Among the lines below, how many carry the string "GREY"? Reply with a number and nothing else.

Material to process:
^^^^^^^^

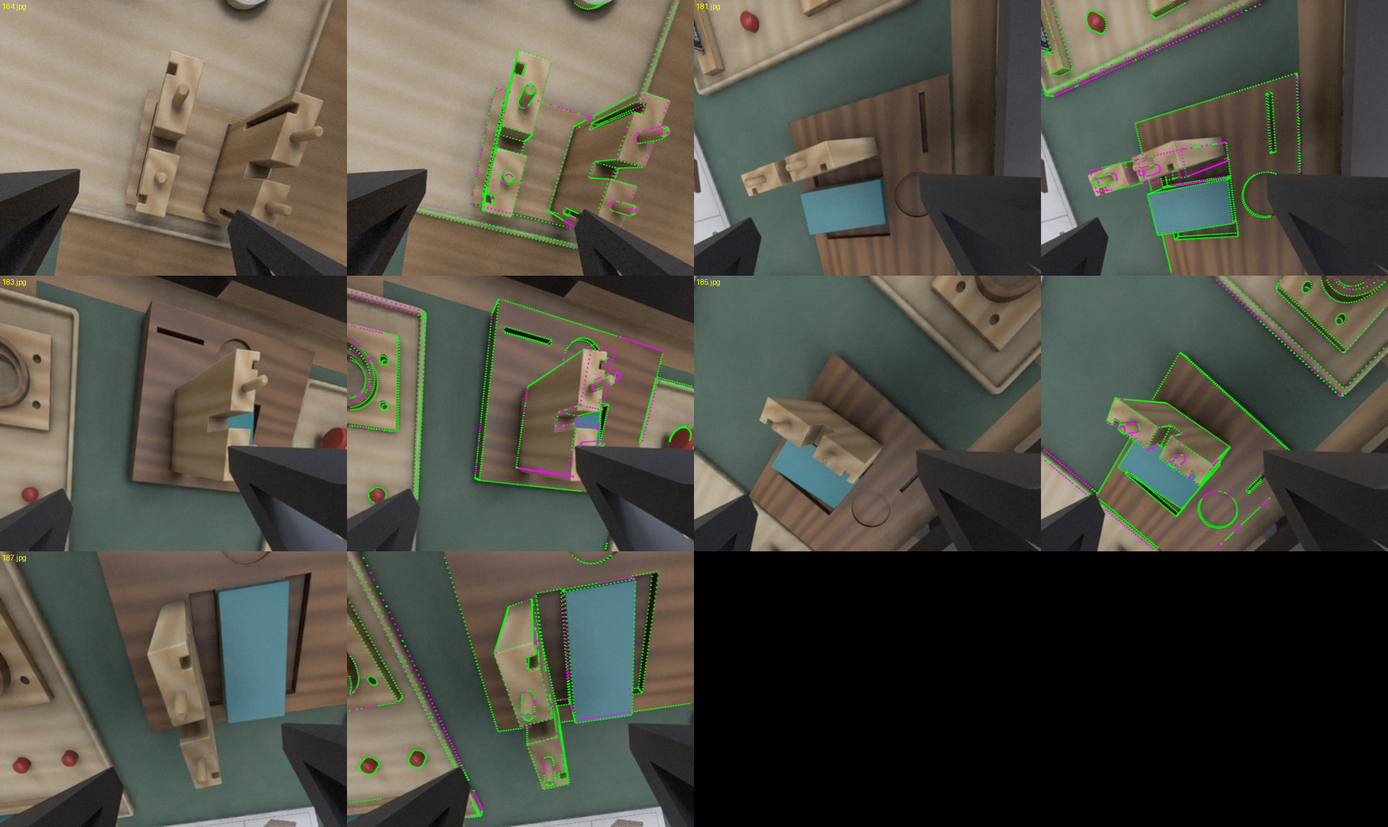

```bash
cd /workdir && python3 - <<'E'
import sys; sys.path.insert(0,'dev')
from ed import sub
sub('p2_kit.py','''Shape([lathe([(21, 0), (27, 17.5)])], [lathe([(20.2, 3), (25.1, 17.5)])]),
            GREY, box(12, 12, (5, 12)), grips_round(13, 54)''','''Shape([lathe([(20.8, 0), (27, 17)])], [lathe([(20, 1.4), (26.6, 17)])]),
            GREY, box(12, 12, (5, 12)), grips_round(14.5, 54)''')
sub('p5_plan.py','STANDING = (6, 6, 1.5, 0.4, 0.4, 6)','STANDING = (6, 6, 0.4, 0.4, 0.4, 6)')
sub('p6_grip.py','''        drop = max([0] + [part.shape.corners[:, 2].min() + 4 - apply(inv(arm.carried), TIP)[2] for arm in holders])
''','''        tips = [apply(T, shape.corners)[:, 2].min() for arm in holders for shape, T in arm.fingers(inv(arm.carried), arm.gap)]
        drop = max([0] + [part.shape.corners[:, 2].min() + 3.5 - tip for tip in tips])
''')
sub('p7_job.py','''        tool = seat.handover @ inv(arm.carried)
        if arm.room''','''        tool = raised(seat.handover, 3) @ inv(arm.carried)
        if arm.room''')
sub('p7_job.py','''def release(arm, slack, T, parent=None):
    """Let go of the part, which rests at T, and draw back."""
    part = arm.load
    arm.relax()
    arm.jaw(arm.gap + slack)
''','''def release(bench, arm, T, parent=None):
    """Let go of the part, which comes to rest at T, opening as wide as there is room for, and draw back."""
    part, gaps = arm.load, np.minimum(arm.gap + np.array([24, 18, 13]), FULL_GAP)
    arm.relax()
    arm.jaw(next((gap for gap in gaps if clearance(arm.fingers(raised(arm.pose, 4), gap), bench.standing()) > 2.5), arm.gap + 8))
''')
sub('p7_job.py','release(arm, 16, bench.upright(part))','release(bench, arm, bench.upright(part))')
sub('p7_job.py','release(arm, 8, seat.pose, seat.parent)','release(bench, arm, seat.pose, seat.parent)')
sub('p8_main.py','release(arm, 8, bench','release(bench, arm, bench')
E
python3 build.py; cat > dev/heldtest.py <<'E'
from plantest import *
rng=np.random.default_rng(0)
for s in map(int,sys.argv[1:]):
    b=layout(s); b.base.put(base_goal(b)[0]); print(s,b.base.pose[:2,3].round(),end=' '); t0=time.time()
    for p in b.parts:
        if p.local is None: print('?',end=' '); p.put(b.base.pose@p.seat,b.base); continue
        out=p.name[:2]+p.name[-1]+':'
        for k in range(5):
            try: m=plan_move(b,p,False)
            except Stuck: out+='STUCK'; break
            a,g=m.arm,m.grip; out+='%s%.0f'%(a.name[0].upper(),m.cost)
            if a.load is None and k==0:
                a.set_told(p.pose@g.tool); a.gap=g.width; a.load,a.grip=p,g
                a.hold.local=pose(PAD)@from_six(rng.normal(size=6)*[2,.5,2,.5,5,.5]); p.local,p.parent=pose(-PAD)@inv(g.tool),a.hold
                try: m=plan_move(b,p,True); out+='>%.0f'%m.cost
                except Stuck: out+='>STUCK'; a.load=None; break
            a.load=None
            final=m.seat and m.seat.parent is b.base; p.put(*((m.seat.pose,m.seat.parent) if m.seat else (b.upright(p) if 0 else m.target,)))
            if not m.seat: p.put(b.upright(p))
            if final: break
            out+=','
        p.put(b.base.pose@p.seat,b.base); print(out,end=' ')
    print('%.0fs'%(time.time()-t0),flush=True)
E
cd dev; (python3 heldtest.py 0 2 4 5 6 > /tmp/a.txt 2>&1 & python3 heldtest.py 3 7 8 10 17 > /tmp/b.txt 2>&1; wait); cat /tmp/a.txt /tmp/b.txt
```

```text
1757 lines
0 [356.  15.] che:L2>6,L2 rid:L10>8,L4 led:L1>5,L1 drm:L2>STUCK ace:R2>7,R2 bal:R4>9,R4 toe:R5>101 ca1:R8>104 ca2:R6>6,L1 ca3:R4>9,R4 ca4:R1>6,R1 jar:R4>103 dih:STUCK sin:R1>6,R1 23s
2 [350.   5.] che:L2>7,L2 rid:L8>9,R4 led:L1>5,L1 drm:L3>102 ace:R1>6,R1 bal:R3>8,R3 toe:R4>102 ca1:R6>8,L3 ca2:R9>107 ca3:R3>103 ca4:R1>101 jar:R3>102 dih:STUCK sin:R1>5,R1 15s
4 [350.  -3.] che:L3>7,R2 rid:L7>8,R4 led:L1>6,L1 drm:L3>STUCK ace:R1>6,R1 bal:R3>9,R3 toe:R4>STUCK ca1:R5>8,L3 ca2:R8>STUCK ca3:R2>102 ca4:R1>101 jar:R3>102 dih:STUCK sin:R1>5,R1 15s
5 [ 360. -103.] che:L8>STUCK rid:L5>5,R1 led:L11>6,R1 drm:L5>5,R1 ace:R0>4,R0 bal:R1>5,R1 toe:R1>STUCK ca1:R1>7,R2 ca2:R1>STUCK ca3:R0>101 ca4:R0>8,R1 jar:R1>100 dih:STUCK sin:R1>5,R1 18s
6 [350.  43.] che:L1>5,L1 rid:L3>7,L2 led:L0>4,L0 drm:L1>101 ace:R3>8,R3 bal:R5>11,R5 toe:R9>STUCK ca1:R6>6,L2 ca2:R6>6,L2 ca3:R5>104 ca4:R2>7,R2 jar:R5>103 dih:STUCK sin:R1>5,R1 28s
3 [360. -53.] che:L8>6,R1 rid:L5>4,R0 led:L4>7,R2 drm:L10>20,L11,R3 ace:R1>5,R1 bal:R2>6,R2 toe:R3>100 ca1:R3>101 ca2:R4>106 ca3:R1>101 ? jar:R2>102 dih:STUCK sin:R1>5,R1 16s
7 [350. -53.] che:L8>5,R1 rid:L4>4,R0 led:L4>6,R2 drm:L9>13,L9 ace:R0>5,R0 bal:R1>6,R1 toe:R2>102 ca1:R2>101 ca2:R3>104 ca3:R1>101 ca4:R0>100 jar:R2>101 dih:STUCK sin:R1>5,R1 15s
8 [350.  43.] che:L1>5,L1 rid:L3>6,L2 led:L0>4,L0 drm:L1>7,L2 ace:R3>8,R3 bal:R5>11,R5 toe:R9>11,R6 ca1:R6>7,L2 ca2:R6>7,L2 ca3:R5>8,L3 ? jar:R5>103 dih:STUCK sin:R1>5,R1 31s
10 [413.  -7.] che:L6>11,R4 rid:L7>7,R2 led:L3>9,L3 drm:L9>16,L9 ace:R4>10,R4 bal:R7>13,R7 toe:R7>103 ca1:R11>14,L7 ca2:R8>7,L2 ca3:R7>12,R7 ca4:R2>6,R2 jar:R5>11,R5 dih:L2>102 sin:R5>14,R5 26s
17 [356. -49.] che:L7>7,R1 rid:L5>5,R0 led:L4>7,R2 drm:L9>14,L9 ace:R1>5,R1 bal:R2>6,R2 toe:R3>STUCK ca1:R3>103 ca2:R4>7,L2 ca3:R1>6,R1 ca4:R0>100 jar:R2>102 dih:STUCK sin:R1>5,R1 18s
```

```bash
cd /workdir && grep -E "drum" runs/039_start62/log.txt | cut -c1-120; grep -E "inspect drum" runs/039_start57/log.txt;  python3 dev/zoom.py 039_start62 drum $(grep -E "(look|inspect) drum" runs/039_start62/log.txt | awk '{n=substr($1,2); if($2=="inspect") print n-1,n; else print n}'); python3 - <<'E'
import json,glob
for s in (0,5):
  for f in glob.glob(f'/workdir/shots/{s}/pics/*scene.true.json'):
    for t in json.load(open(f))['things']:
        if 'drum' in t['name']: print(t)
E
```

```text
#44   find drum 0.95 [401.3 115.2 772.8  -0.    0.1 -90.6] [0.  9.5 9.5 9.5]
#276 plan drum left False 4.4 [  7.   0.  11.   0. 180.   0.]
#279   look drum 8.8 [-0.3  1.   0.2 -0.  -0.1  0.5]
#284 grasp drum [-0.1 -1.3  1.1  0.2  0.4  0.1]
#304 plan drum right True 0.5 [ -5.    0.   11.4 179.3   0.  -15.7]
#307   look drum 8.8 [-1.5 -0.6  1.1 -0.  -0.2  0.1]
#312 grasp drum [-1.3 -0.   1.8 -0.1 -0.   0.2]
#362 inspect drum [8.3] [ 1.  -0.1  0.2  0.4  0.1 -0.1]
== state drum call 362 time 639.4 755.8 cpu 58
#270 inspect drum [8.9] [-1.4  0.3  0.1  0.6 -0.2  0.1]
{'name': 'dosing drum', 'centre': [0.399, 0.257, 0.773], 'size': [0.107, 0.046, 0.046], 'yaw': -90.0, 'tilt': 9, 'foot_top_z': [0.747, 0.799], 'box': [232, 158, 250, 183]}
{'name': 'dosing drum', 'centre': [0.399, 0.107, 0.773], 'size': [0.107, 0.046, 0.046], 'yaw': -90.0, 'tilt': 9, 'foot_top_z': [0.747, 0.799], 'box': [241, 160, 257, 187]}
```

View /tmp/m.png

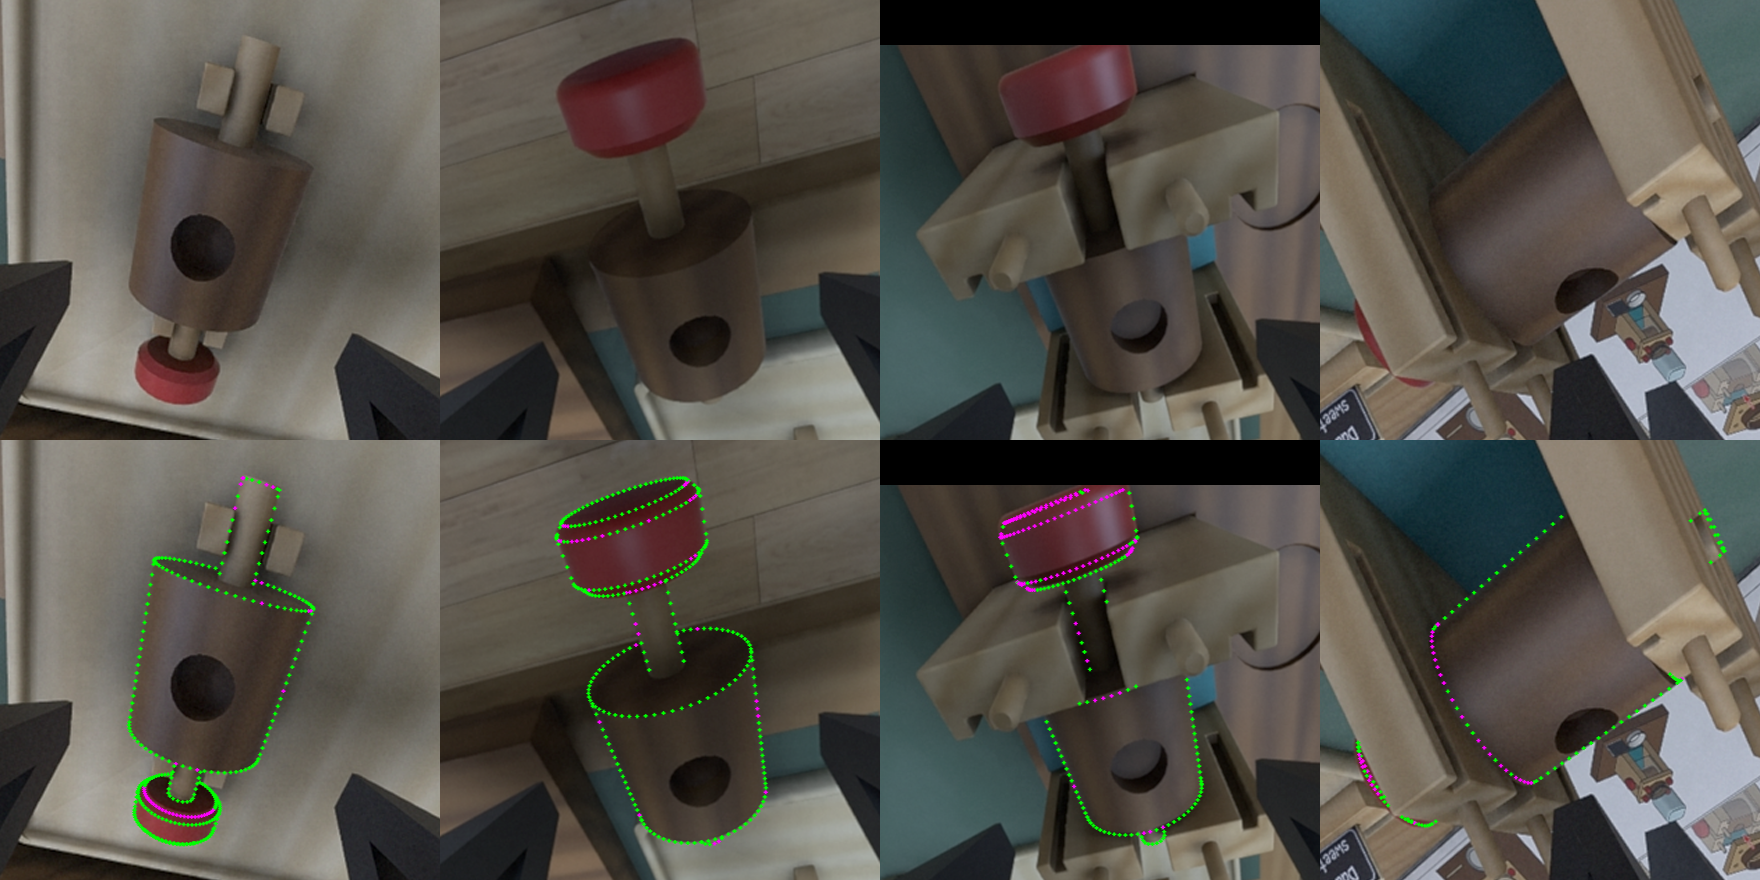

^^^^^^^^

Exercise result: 2